Single-cell landscape of 15 pancreatic adenocarcinoma samples without pre-resection treatment. (A) PDAC cell states various from patients. (B) Integrating and reclustering of PDAC cells suggested 7 major clusters. (C) UMAP plot showing tumor cell components, grouped by sample. (D) Stacked bar plot showing tumor cell components, grouped by sample. (E) Expression of marker genes of each major cluster, showed by dot plot. (F) Expression of marker gene modules and genes showed by feature plot.

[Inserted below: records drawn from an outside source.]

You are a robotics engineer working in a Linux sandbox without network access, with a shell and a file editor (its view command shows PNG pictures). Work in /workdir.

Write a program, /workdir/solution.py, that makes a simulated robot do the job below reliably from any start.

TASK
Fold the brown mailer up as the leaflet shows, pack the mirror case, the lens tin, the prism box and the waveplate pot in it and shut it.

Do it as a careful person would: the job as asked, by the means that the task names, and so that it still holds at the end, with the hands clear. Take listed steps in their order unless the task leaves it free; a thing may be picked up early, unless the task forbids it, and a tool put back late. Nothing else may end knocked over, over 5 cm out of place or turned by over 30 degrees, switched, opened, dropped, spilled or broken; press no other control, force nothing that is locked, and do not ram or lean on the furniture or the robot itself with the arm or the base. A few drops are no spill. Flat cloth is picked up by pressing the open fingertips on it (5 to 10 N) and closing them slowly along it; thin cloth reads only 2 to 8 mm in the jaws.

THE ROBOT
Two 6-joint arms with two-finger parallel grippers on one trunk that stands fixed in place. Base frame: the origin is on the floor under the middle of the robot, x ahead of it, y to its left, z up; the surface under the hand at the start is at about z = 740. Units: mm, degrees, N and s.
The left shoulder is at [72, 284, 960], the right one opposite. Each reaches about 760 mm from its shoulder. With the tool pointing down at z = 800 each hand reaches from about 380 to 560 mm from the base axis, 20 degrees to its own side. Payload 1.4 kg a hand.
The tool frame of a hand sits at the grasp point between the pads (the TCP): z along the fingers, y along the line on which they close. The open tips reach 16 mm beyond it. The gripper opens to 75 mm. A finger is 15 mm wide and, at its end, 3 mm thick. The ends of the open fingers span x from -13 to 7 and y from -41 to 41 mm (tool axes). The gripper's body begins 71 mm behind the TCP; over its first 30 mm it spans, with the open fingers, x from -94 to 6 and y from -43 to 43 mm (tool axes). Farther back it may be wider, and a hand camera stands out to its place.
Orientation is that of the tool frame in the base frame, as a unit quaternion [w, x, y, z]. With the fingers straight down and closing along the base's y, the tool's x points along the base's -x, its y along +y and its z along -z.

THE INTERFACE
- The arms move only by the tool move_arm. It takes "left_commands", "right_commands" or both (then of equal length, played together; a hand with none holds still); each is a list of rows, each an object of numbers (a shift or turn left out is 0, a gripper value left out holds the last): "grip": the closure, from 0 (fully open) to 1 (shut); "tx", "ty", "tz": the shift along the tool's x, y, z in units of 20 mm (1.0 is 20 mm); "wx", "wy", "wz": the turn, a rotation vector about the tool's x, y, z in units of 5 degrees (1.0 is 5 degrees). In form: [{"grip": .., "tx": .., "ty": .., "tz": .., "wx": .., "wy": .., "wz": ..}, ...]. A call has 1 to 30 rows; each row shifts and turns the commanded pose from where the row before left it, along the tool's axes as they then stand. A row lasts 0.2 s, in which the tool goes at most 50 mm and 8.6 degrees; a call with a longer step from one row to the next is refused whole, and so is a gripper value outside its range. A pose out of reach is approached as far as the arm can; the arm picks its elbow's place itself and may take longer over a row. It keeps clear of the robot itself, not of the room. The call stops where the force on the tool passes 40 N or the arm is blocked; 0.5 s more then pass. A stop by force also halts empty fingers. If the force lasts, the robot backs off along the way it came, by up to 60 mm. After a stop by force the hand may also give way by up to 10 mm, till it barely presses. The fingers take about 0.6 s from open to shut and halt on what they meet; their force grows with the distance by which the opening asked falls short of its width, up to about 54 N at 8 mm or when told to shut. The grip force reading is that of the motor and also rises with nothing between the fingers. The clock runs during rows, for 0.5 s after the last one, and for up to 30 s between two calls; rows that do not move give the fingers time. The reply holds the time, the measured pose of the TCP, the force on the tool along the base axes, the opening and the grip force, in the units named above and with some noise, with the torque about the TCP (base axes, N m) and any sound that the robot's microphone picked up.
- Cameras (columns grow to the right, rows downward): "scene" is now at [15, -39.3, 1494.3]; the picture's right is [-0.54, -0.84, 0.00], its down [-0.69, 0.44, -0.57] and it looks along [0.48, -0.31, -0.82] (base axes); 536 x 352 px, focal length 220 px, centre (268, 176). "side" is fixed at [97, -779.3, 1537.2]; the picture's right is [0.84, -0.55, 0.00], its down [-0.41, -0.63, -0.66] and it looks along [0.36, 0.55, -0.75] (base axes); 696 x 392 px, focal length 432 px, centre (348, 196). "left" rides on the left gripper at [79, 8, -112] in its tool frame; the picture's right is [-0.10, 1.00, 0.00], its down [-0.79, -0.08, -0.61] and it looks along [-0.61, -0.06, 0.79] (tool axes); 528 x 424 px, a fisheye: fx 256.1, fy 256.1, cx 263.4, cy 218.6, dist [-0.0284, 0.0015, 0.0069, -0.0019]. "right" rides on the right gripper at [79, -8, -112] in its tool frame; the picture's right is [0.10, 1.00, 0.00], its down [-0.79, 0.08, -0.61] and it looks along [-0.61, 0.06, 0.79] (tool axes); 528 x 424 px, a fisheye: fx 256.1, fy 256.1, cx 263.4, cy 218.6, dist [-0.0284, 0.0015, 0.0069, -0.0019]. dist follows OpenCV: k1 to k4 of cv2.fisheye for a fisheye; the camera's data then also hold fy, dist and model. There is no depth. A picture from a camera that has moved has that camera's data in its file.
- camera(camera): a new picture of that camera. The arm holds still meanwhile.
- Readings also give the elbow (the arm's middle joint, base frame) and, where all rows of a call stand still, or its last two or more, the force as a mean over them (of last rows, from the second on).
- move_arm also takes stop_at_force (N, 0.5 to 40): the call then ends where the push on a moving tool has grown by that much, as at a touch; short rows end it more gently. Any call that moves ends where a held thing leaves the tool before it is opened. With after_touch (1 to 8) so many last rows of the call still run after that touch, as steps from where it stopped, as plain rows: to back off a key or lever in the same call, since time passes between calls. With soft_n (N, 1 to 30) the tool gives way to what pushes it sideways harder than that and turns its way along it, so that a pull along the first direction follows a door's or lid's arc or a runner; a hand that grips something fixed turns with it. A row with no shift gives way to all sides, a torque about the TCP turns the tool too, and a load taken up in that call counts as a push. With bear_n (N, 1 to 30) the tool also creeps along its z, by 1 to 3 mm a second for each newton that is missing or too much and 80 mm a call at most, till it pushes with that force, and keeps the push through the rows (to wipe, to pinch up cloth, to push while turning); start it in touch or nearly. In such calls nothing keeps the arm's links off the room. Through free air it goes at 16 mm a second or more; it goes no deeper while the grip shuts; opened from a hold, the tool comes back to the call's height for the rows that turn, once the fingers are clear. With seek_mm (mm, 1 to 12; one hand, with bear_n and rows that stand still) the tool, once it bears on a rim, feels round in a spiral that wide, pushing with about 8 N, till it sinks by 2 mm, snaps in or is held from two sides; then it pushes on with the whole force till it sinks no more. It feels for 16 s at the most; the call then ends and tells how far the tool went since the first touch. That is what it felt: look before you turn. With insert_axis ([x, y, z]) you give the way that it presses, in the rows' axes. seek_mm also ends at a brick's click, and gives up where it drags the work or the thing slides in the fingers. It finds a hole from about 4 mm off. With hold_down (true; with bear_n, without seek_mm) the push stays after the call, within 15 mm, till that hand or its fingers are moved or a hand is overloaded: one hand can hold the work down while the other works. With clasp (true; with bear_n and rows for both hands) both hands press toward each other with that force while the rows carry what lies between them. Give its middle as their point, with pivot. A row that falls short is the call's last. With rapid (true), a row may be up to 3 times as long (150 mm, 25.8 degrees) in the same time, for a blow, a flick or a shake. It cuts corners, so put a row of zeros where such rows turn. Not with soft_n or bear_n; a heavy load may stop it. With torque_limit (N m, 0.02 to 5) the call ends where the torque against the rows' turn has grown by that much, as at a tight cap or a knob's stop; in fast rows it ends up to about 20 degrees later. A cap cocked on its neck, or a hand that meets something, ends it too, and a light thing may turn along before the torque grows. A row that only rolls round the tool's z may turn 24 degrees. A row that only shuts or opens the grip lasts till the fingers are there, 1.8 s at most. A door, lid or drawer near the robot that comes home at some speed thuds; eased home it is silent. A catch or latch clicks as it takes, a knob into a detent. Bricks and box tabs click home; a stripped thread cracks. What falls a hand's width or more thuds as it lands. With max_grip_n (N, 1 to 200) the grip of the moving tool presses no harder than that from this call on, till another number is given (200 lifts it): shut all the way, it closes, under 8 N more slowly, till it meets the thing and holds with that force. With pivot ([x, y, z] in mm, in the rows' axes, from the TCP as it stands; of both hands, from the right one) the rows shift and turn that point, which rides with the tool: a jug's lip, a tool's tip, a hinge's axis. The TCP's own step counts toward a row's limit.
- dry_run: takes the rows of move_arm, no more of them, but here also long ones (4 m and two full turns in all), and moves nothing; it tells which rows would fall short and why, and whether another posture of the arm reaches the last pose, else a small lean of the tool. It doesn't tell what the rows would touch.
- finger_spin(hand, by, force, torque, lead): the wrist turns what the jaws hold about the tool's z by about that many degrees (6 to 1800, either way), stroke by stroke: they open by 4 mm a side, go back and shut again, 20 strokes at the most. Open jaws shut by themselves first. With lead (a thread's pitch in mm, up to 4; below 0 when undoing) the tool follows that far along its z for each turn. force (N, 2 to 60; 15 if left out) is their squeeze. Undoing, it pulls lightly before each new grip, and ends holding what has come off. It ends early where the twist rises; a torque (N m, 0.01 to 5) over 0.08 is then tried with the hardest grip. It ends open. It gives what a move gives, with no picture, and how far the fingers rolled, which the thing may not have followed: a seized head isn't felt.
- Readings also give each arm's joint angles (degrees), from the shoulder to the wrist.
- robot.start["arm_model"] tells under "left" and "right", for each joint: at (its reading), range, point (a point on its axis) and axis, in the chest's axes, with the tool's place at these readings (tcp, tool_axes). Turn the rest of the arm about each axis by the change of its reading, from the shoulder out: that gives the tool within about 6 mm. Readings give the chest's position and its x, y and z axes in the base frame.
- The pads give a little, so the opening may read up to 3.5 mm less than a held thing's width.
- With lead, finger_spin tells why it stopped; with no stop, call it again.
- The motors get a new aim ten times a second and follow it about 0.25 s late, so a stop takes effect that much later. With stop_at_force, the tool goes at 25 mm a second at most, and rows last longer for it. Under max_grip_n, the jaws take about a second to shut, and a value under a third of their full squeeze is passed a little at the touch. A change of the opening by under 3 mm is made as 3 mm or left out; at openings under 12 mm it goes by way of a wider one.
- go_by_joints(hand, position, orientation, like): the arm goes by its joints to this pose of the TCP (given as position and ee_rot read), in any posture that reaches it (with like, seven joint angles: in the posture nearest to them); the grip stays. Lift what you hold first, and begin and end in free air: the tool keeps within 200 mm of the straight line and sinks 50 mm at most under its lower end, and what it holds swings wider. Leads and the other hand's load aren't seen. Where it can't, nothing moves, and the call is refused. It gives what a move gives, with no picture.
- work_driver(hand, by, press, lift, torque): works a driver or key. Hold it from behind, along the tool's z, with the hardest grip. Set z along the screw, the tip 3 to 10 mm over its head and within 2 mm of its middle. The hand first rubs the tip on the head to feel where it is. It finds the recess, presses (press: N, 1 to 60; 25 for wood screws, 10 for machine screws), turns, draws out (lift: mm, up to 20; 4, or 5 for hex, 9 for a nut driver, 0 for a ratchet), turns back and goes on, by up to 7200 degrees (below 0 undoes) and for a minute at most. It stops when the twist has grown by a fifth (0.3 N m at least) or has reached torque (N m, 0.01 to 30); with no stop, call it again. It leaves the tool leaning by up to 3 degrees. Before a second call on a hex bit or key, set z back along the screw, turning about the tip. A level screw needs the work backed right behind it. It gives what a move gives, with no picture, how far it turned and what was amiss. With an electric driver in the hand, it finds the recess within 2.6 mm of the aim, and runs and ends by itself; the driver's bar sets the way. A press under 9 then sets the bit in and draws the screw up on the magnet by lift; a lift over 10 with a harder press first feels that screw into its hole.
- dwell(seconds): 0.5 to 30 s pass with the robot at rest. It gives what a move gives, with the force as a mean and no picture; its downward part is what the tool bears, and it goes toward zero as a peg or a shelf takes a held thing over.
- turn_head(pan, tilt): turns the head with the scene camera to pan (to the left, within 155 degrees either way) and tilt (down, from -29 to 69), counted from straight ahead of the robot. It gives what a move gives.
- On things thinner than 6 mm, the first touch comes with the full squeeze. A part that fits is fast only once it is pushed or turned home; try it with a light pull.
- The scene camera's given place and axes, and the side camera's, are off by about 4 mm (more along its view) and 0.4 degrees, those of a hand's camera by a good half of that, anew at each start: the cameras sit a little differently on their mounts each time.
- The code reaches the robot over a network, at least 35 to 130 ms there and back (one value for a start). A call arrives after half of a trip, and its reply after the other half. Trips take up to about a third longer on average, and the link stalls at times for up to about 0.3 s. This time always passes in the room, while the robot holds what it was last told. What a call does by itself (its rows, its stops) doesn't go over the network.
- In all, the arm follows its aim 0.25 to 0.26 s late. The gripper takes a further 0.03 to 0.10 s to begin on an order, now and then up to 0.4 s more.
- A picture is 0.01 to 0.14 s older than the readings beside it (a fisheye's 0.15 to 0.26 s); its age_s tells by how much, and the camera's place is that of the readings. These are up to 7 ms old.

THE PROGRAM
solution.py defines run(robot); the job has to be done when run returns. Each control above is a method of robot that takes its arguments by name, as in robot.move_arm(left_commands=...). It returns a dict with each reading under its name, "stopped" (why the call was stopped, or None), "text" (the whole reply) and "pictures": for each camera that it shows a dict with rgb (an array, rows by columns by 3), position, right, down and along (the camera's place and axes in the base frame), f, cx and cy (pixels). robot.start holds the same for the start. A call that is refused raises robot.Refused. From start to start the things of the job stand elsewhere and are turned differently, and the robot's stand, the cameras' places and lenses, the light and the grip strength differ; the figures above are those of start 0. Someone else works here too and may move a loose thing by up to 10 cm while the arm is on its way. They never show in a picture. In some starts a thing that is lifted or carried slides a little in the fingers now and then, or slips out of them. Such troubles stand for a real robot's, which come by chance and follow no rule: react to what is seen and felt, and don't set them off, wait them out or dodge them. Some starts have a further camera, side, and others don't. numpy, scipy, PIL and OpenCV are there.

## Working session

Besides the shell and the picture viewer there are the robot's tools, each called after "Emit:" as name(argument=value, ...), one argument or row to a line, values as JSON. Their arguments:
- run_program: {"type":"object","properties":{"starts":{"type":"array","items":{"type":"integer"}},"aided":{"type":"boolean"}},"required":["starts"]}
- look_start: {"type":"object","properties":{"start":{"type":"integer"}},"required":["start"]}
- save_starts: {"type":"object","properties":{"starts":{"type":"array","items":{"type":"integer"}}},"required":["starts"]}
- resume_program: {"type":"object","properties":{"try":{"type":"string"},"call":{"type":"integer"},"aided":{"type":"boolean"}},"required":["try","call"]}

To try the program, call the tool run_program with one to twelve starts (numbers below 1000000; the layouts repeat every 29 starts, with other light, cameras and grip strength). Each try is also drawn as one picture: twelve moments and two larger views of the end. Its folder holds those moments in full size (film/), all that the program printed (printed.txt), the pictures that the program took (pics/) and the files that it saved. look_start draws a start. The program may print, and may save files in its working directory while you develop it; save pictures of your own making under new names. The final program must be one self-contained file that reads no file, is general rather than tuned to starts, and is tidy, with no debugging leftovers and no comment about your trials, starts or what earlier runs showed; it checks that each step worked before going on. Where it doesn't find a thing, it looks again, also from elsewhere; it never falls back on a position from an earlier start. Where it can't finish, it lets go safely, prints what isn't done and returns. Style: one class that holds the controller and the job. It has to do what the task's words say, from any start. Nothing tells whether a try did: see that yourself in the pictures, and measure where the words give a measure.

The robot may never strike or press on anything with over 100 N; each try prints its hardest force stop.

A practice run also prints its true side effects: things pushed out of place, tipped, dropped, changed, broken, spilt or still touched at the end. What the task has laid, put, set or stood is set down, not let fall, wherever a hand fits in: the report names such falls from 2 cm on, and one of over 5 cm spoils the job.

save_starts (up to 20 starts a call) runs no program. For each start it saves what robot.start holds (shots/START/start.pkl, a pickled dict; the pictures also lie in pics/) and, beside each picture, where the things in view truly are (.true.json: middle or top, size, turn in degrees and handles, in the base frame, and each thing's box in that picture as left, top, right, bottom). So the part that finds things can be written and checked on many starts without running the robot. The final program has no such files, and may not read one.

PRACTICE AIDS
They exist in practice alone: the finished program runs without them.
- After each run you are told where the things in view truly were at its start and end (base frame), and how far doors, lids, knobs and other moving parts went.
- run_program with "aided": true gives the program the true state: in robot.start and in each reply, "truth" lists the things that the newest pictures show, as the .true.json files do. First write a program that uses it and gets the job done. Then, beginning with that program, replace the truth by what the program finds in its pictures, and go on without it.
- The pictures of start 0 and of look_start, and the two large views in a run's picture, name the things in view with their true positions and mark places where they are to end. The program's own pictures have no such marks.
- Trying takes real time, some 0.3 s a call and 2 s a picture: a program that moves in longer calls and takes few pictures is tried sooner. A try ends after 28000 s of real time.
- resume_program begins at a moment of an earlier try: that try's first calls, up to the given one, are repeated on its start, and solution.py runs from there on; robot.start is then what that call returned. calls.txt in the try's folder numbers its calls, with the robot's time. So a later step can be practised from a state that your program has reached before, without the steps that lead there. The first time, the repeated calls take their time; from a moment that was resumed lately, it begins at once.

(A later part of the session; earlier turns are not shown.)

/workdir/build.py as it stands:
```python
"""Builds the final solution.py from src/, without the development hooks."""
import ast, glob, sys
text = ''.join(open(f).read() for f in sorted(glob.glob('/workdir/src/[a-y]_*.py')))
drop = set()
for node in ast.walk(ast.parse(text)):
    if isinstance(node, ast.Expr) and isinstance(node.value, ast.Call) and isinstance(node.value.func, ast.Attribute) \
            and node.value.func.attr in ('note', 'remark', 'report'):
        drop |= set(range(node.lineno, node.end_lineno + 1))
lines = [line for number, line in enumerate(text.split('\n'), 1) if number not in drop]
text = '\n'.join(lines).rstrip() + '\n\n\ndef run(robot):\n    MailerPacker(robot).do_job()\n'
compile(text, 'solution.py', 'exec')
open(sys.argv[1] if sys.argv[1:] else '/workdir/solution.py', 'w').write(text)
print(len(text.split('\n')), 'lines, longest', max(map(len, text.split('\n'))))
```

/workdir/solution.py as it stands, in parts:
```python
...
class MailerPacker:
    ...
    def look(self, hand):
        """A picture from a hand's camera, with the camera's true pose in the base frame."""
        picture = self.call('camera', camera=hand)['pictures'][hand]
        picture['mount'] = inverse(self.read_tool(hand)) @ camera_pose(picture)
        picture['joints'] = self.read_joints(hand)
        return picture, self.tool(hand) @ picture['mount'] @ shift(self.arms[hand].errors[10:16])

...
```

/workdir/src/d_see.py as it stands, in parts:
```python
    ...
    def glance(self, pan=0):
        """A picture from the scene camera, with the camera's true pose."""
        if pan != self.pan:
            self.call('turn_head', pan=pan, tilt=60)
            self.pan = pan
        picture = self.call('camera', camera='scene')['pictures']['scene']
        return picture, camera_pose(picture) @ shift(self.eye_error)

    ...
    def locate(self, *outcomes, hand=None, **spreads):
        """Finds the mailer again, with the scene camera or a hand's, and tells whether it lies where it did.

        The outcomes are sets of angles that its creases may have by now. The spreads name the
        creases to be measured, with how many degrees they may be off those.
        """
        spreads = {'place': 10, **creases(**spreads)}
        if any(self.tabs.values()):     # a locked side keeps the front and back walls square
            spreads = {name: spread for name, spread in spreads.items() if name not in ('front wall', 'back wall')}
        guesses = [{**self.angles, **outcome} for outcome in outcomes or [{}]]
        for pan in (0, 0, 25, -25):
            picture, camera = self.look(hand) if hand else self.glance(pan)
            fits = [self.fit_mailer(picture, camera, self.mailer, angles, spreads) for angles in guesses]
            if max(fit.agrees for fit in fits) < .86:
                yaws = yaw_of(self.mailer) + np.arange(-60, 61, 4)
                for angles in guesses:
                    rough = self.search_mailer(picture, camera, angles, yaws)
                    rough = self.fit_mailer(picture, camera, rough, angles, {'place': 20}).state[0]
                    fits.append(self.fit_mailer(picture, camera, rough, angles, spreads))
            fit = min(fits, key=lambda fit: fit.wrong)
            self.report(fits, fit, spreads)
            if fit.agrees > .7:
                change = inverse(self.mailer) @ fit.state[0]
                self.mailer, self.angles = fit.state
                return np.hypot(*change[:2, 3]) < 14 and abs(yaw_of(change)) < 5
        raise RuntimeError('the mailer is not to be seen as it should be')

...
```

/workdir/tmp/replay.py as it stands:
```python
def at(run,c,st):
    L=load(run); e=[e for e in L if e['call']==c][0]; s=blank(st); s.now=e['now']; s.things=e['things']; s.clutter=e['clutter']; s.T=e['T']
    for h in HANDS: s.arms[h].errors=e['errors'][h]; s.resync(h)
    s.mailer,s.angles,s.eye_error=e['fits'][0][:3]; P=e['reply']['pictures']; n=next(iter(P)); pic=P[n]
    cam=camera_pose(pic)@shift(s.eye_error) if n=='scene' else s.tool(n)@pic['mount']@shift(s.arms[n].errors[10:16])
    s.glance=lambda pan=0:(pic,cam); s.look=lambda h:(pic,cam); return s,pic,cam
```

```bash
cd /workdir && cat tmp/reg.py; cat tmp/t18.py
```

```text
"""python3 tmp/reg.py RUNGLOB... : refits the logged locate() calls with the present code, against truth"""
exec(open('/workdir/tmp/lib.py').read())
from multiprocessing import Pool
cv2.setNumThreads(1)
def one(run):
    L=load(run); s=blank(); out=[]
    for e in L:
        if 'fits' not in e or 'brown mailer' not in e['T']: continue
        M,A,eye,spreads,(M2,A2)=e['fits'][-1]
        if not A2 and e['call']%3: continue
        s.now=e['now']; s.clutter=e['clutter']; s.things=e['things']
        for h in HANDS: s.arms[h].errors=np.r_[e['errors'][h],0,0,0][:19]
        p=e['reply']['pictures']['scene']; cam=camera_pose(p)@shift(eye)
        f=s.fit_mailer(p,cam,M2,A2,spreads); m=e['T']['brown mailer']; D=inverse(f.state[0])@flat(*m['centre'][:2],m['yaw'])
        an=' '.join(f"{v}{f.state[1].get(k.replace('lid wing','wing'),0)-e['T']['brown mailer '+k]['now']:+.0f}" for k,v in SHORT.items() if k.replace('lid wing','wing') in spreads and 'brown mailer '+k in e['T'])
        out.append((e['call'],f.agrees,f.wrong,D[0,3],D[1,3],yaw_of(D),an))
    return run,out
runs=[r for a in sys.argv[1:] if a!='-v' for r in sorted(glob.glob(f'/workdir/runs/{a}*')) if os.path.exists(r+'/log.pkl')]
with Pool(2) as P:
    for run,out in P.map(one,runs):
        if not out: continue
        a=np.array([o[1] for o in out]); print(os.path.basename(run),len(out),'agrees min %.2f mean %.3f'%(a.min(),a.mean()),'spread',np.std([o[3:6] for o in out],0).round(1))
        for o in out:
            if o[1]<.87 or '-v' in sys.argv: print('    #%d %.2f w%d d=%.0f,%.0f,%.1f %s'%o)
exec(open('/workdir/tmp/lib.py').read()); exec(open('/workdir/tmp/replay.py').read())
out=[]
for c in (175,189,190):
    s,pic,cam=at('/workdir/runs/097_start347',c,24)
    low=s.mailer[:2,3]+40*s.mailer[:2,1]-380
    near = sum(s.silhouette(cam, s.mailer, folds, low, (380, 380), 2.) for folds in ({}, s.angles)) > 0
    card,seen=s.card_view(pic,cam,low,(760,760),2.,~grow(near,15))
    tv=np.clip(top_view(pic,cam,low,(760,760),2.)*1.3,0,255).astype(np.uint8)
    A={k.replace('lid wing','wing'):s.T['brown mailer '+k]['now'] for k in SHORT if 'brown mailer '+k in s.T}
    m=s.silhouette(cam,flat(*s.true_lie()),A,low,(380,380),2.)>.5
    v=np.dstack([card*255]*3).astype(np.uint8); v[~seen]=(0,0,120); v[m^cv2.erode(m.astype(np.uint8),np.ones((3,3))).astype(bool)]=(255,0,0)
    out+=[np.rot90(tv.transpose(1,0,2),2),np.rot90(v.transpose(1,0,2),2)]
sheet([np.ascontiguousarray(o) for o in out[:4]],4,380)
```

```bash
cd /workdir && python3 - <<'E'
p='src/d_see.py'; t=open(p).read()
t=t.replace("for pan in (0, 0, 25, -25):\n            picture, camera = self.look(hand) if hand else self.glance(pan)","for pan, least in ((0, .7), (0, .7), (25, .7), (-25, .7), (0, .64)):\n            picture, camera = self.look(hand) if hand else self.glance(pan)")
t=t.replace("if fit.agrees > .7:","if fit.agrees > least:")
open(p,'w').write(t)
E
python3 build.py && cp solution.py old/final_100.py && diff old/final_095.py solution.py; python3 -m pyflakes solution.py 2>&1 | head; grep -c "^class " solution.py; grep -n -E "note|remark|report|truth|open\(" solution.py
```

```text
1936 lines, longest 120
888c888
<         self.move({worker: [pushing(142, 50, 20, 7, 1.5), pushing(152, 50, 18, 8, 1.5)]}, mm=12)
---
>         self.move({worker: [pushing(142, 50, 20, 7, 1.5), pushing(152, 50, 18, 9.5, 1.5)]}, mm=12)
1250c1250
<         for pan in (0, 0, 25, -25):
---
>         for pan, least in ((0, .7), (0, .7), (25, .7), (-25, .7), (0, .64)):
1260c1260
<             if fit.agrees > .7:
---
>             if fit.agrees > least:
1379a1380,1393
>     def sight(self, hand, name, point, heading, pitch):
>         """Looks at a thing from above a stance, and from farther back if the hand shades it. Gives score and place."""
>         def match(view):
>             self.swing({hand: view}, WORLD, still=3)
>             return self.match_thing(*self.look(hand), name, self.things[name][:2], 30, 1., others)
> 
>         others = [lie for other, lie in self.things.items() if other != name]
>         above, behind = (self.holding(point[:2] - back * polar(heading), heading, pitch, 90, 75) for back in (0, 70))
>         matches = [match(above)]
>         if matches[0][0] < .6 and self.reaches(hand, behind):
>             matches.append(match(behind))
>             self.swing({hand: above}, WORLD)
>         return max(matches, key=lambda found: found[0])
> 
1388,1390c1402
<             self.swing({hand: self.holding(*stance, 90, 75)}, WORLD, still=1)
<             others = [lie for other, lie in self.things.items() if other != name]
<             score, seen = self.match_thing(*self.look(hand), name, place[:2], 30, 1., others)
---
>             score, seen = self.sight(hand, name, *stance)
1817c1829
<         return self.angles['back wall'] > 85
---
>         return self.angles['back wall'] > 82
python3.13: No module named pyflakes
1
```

Gene module signatures express differentially in PDAC and adjacent normal tissues

Due to the auto-digestive feature of pancreatic normal tissue, RNA sequencing on normal pancreas tissue is limited [22]. To define the relative expression of gene module signatures in PDAC and adjacent normal tissues, we analyzed a spatial transcriptome profile obtained from a pan-cancer study. ssGSEA were applied to score the gene module expression, which has been proven to be robust for spatial transcriptome data. Hypoxia, squamous, pEMT gene modules were higher expressed in PDAC tumor tissues, while endocrine and exocrine gene modules were higher expressed in adjacent normal tissues (Fig. 2A). We then evaluated the association between gene modules and PDAC survival outcome. TCGA-PAAD patients were divided into two groups according to median ssGSEA score of specific gene modules, respectively. Briefly, pEMT and squamous gene modules were found significantly related to shorter overall survival interval, while endocrine gene module showed significant relationship with longer overall survival interval, and exocrine gene module showed no significant relationship with overall survival, according to log-rank test, threshold p<0.05 (Fig. 2B).

Fig. 2.

Fig. 2

(A) Spatial expression pattern of gene modules defining PDAC cell states. (B) Impact of defined gene modules on overall survival of TCGA-PAAD patients.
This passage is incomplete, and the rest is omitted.